Culture and PTSD: Trauma in Global and Historical Perspective is a collection of essays in cultural psychology, specifically examining the juncture between posttraumatic stress disorder (PTSD, as defined by the American Psychiatric Association in the Diagnostic and Statistical Manual of Mental Disorders, or DSM) and different cultural connotations and practices. Edited by Devon E. Hinton and Byron J. Good, professors of psychiatry and the anthropology of mental illness, respectively, the book brings together eleven essays on trauma, leveling a challenge to the established definition and treatment of PTSD. These essays critically examine the relative strengths and weaknesses of common DSM style PTSD diagnoses, the relative cultural understanding of PTSD in terms of diagnostics and treatment, and ask whether the over-prevalence of [End Page 283] PTSD is a possibly pernicious kind of diagnosis, one that is harmful to patients and the mental health field as a whole.

After their introductory chapter, Hinton and Good's second section provides three chapters on the historical background on PTSD. This part of Culture and PTSD provides a strong foundational knowledge for the reader on the history of PTSD as a diagnosis and, perhaps more importantly, the debates surrounding the concept of PTSD among the professional community. The third, and final, section is much larger than the first two. Consisting of eight chapters, it comprises the majority of the book. Each chapter is an essay examining trauma and treatment in radically different sociocultural contexts around the world. The third section is wide ranging, by necessity, and the chapters are quite disjointed as a result. This does not, however, detract from the quality of the book, and if anything, the highly varied nature of the case studies adds validity to the importance of part of the author's argument: that PTSD ought to be better understood in individual cultural contexts.

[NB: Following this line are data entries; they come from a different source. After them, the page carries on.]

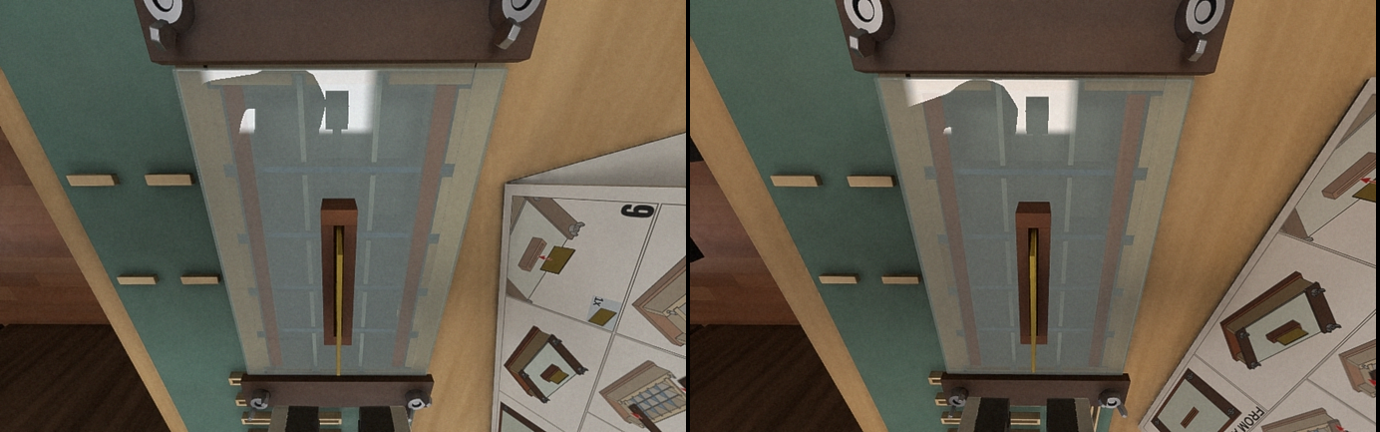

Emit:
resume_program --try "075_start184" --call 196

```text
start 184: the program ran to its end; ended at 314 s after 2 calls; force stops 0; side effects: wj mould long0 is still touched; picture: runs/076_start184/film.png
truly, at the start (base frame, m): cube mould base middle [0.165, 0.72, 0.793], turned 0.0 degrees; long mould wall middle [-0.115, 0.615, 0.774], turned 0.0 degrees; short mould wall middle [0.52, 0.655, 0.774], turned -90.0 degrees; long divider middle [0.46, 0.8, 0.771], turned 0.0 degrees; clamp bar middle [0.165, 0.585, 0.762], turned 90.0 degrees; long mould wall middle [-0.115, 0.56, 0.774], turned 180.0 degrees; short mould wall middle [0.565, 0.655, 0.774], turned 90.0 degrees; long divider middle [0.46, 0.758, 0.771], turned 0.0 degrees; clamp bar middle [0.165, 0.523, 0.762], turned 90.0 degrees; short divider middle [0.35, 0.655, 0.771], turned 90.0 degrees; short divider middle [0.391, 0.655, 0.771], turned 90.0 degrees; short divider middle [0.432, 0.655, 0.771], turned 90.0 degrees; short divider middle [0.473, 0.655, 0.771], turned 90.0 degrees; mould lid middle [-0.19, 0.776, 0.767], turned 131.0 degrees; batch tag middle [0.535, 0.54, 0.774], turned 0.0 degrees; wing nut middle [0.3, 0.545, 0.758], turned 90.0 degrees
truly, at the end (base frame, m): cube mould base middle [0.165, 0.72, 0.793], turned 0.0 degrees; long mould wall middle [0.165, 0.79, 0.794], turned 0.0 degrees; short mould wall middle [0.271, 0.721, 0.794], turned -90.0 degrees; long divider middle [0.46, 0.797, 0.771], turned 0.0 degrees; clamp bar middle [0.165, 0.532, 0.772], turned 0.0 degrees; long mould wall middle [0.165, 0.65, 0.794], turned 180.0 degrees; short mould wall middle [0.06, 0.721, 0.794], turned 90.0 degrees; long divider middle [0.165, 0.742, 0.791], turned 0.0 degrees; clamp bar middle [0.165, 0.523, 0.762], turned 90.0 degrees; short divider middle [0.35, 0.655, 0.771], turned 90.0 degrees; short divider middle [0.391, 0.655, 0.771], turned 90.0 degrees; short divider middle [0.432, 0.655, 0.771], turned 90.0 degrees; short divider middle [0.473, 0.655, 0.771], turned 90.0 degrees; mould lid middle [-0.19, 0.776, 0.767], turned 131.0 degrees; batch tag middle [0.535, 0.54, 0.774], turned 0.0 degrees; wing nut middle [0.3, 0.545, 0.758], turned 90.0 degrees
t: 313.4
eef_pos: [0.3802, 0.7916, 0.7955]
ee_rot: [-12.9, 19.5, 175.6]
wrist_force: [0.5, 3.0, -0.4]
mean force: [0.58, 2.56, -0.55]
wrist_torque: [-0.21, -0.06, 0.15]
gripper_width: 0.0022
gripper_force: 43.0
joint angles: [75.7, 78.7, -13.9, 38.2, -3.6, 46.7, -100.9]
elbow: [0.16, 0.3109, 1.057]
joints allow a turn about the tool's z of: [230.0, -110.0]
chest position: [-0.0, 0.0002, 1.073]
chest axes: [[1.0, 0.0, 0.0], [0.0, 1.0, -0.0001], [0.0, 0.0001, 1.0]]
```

While all of the chapters in the final section are worthwhile, several stand out. Ball and O'Neill's chapter on historical trauma among Native Americans, for example, is a much needed examination of an under-looked group. Ball and O'Neill argue that PTSD is an unsuitable diagnosis for the trauma that Native American groups face because their experiences have a much longer cultural time frame, one wrapped up in continuous genocide and persecution. Historical trauma, they argue, is a better fitting framework for understanding the kind of epochal suffering that groups like Native Americans face, as it ignores the complex socioeconomic and historic reasons for depression and disaffection found in many Native American communities. Given the amount of recent attention being paid toward the rash of suicides in Canadian Native American communities, Ball and O'Neill's chapter is quite timely.

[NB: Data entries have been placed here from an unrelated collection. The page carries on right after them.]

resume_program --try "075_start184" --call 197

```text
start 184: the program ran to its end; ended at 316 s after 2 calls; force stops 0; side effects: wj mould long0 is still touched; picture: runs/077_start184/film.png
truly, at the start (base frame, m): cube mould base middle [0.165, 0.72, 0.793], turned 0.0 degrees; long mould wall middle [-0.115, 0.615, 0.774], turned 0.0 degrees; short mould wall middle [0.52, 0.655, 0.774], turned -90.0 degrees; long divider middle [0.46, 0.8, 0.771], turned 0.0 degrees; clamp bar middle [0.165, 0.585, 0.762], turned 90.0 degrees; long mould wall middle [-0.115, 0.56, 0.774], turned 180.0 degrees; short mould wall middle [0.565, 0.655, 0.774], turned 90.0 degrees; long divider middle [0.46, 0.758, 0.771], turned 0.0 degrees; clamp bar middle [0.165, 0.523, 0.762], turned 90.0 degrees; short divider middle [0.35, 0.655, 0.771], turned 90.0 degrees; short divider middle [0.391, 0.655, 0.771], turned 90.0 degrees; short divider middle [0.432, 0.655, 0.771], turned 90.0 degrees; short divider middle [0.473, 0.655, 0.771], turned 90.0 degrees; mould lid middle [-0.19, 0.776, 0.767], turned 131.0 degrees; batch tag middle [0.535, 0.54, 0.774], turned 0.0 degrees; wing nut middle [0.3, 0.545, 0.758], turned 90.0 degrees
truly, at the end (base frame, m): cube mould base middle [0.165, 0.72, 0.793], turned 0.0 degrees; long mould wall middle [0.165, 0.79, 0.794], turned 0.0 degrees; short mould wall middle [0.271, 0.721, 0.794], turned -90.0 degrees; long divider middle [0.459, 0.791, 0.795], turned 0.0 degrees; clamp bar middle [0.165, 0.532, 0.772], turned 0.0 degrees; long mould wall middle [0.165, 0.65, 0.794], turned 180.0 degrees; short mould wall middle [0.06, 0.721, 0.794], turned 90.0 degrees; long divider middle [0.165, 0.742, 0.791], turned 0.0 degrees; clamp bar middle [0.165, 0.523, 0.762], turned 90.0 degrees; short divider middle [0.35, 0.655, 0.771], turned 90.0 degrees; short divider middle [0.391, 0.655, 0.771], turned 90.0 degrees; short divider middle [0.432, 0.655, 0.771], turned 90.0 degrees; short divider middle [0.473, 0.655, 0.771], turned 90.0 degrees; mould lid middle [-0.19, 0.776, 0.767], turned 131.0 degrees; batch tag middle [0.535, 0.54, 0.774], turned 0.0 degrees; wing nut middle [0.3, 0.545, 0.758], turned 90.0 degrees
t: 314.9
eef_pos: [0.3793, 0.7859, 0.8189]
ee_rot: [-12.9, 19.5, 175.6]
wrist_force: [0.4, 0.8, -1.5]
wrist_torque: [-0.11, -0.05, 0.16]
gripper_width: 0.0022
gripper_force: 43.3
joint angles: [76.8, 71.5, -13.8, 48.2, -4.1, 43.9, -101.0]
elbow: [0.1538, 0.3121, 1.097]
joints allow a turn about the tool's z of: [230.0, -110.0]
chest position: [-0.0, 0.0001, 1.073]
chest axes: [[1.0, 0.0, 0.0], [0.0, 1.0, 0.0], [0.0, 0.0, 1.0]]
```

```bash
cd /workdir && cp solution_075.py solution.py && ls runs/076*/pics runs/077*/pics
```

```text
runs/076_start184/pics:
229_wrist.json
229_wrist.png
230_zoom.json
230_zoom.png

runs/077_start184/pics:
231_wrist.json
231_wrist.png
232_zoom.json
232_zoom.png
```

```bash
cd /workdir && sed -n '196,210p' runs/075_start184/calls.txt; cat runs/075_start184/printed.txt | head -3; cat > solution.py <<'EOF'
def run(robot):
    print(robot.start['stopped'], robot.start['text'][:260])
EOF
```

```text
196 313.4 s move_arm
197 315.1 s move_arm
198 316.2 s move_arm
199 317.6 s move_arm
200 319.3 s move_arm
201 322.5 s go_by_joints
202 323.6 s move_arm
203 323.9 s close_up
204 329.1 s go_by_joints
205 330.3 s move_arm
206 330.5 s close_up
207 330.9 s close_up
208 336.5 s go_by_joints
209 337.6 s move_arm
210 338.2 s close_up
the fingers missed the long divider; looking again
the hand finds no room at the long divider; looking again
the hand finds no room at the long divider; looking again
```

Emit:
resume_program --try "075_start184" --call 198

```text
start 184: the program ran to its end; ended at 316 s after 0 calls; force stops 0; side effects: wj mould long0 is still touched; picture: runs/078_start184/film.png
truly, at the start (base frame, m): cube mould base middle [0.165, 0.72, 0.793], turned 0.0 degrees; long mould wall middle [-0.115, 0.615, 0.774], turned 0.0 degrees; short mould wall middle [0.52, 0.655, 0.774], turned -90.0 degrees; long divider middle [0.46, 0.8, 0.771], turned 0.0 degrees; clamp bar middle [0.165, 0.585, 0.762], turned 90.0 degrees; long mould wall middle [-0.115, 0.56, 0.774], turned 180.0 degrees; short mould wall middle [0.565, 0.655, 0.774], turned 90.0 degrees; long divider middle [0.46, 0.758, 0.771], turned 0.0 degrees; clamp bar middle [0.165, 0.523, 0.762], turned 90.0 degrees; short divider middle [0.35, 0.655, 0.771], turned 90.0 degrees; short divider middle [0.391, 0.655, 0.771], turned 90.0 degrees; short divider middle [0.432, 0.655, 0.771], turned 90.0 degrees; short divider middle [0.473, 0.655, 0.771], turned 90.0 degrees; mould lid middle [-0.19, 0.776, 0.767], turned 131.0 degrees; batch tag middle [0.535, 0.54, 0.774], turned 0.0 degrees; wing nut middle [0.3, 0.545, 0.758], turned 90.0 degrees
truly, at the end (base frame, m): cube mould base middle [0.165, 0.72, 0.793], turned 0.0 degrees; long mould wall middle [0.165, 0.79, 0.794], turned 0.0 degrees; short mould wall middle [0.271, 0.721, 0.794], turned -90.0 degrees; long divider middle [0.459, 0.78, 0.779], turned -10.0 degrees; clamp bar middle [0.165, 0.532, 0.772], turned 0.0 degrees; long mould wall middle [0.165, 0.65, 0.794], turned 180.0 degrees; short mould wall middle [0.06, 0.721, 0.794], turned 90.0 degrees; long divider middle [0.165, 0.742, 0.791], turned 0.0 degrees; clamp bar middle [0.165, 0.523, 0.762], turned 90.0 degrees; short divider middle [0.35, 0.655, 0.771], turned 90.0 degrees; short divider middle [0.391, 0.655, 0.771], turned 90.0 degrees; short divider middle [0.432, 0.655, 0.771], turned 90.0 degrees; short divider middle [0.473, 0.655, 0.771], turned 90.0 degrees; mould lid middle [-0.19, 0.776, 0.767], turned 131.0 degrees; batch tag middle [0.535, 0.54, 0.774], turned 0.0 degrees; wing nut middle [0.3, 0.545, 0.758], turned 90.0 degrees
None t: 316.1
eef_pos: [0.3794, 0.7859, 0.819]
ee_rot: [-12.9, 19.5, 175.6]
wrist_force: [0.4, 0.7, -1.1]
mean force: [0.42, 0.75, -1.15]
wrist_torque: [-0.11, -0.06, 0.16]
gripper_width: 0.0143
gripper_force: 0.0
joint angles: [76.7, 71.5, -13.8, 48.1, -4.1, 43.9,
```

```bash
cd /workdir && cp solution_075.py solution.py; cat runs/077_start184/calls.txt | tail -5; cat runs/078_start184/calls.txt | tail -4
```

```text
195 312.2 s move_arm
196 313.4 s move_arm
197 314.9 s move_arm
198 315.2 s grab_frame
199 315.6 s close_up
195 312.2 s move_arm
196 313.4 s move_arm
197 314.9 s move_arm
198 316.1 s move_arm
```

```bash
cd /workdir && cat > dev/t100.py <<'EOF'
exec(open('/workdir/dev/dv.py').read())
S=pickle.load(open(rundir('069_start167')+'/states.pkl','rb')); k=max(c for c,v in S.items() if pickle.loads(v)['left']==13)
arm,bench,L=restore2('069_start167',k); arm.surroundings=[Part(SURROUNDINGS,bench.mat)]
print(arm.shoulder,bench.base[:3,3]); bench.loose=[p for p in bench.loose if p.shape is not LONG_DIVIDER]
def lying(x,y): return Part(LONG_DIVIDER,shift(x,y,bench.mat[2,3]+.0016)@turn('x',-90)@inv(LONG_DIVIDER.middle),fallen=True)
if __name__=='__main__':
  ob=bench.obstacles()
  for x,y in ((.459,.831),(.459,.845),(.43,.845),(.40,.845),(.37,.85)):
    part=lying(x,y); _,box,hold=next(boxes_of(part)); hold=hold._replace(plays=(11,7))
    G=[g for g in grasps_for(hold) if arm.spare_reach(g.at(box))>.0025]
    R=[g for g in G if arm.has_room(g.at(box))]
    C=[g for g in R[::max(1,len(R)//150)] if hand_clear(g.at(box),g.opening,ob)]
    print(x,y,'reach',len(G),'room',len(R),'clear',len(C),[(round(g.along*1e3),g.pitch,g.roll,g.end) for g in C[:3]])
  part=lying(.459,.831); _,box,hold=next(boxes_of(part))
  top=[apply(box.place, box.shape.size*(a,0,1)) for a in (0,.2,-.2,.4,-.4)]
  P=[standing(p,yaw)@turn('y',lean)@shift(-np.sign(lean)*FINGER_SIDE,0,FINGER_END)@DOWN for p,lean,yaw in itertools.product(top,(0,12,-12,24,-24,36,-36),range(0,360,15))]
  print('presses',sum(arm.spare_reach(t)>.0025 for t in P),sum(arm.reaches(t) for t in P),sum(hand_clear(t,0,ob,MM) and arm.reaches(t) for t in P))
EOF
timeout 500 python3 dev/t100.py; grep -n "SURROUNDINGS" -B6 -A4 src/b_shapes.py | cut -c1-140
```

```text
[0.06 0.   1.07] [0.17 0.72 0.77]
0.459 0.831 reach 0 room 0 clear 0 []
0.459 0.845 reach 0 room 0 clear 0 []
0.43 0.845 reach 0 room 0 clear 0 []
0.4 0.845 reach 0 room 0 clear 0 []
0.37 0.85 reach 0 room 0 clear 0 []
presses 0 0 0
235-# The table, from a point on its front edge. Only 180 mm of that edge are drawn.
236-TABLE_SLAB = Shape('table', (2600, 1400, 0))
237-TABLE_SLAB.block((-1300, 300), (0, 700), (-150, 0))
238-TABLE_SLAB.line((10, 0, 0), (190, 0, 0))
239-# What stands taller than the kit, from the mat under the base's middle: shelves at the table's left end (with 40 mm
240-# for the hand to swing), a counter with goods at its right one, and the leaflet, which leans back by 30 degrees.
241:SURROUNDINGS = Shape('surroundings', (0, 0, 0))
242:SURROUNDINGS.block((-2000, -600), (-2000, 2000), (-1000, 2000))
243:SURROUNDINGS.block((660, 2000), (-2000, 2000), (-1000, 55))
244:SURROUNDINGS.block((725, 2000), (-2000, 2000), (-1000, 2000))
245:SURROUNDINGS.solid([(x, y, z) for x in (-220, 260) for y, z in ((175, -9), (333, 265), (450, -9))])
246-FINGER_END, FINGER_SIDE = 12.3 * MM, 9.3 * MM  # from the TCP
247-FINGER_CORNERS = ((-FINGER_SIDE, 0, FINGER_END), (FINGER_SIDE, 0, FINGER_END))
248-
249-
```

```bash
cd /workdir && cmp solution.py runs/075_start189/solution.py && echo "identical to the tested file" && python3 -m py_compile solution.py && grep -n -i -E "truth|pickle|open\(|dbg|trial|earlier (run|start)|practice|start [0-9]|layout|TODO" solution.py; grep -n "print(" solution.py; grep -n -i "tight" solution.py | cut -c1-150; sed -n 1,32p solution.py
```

The chapters on Latin America are also noteworthy. Duncan, for example, looks at the differences between what constitutes traumatic experiences in Oaxaca, Mexico. For this region, the high prevalence of women seeking mental health assistance has led to a high rate (20 percent) of PTSD diagnoses within the population. Duncan argues that because domestic abuse is not considered to be a traumatic experience by local professionals, unlike factors such as poor socioeconomic conditions or forced migration, professional services have created a climate in which things that are normally associated with trauma are divorced from it diagnostically. Pendersen and Kienzler's chapter on the Quechua speakers [End Page 284] of Peru illustrates the different ways that these people understand and express traumatic experiences, and how their unique ethnopsychological conceptions of what trauma and stress can do to people correlates to DSM type diagnoses. Ultimately, Pendersen and Keinzler show how local idioms can be understood in a DSM (and by extension, Western) framework.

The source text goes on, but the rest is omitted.